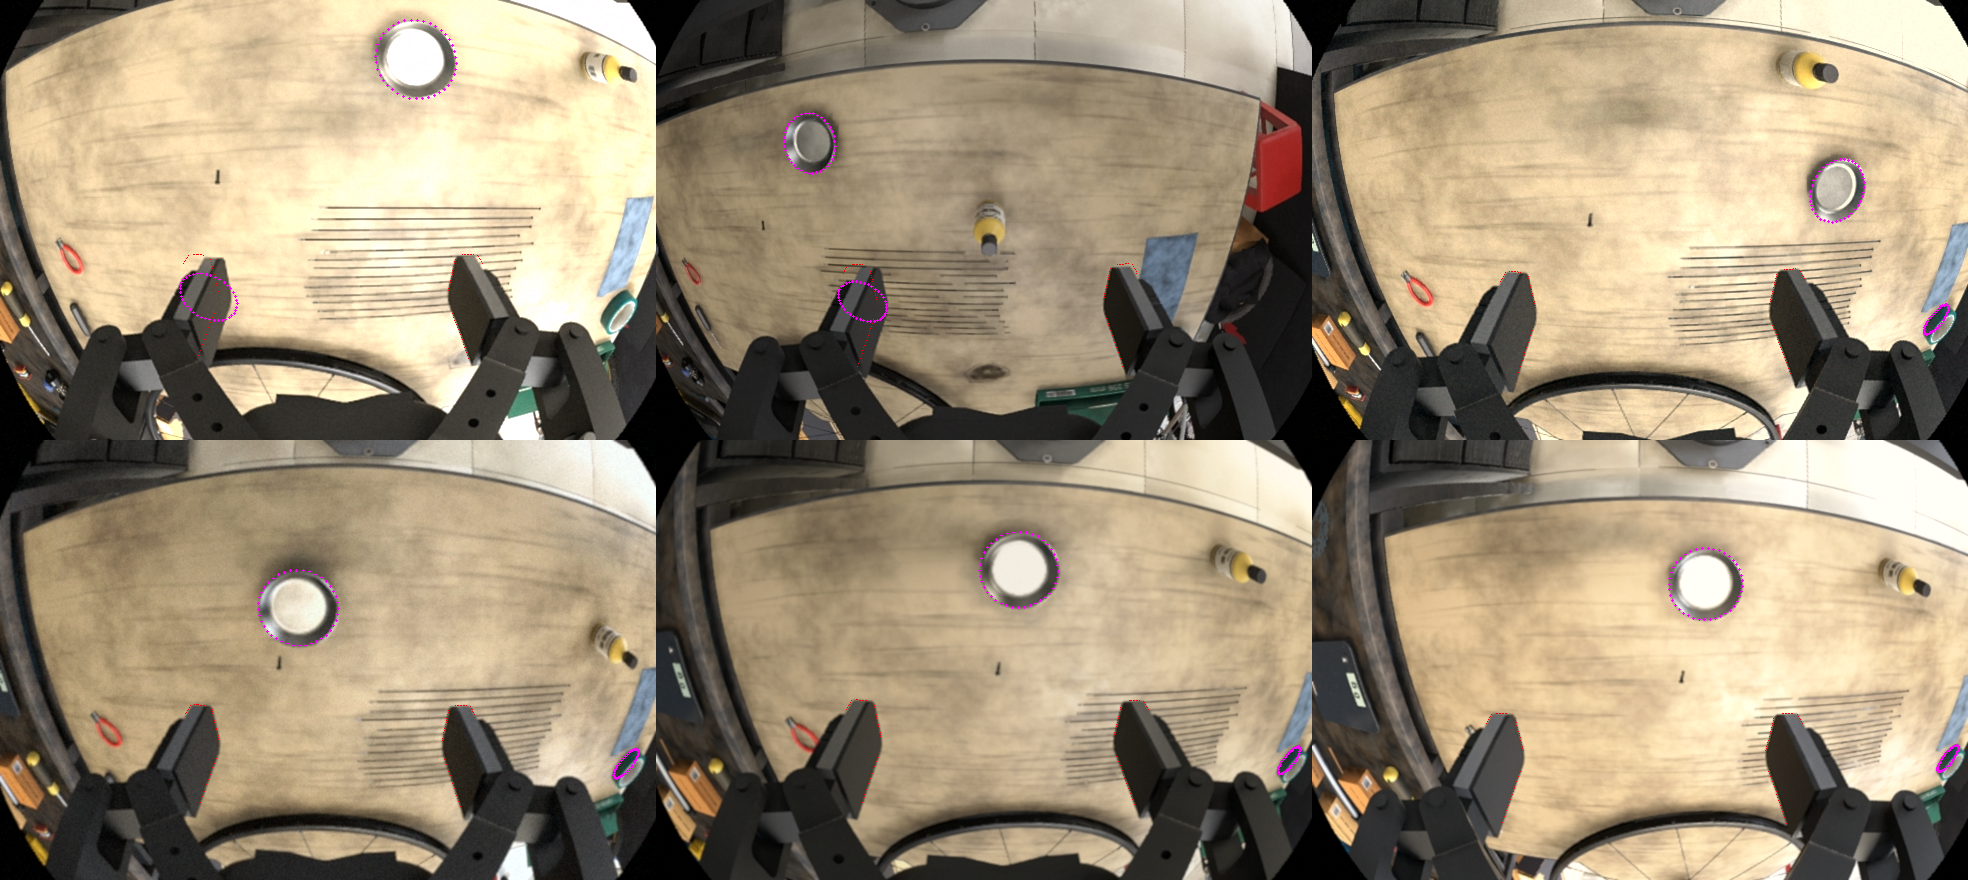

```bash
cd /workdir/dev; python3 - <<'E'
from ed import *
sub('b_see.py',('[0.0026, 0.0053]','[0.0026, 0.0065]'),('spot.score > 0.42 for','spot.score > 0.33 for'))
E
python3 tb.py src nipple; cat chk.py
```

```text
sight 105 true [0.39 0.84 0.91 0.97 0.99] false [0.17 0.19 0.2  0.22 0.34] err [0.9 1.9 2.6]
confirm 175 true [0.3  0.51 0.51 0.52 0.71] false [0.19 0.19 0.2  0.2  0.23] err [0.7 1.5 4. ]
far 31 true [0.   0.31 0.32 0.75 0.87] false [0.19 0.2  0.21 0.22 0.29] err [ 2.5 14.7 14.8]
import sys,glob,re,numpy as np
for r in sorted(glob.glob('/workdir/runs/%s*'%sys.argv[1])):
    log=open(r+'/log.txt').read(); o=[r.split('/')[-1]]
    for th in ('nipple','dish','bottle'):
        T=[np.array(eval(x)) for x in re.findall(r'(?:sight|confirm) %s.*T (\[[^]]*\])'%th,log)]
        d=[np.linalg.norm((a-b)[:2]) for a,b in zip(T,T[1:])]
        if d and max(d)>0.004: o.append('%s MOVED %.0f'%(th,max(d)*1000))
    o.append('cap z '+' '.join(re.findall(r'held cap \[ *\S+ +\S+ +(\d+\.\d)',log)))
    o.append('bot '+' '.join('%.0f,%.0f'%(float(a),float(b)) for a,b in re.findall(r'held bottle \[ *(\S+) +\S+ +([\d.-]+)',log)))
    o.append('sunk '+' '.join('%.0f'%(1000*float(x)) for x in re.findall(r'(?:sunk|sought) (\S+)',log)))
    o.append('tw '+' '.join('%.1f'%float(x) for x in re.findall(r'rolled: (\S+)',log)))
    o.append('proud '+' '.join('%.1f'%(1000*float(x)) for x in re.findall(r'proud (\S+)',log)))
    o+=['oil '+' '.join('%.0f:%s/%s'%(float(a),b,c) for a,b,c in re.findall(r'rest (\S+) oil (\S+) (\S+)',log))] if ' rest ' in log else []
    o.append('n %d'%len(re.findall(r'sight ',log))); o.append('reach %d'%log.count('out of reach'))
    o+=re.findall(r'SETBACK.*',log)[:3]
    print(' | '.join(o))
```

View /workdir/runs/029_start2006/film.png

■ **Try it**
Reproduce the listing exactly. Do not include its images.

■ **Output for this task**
```bash
cd /workdir/dev; python3 - <<'E'
from ed import *
sub('b_see.py',('[0.0026, 0.0053]','[0.0026, 0.0065]'),('spot.score > 0.42 for','spot.score > 0.33 for'))
E
python3 tb.py src nipple; cat chk.py
```

```text
sight 105 true [0.39 0.84 0.91 0.97 0.99] false [0.17 0.19 0.2  0.22 0.34] err [0.9 1.9 2.6]
confirm 175 true [0.3  0.51 0.51 0.52 0.71] false [0.19 0.19 0.2  0.2  0.23] err [0.7 1.5 4. ]
far 31 true [0.   0.31 0.32 0.75 0.87] false [0.19 0.2  0.21 0.22 0.29] err [ 2.5 14.7 14.8]
import sys,glob,re,numpy as np
for r in sorted(glob.glob('/workdir/runs/%s*'%sys.argv[1])):
    log=open(r+'/log.txt').read(); o=[r.split('/')[-1]]
    for th in ('nipple','dish','bottle'):
        T=[np.array(eval(x)) for x in re.findall(r'(?:sight|confirm) %s.*T (\[[^]]*\])'%th,log)]
        d=[np.linalg.norm((a-b)[:2]) for a,b in zip(T,T[1:])]
        if d and max(d)>0.004: o.append('%s MOVED %.0f'%(th,max(d)*1000))
    o.append('cap z '+' '.join(re.findall(r'held cap \[ *\S+ +\S+ +(\d+\.\d)',log)))
    o.append('bot '+' '.join('%.0f,%.0f'%(float(a),float(b)) for a,b in re.findall(r'held bottle \[ *(\S+) +\S+ +([\d.-]+)',log)))
    o.append('sunk '+' '.join('%.0f'%(1000*float(x)) for x in re.findall(r'(?:sunk|sought) (\S+)',log)))
    o.append('tw '+' '.join('%.1f'%float(x) for x in re.findall(r'rolled: (\S+)',log)))
    o.append('proud '+' '.join('%.1f'%(1000*float(x)) for x in re.findall(r'proud (\S+)',log)))
    o+=['oil '+' '.join('%.0f:%s/%s'%(float(a),b,c) for a,b,c in re.findall(r'rest (\S+) oil (\S+) (\S+)',log))] if ' rest ' in log else []
    o.append('n %d'%len(re.findall(r'sight ',log))); o.append('reach %d'%log.count('out of reach'))
    o+=re.findall(r'SETBACK.*',log)[:3]
    print(' | '.join(o))
```

View /workdir/runs/029_start2006/film.png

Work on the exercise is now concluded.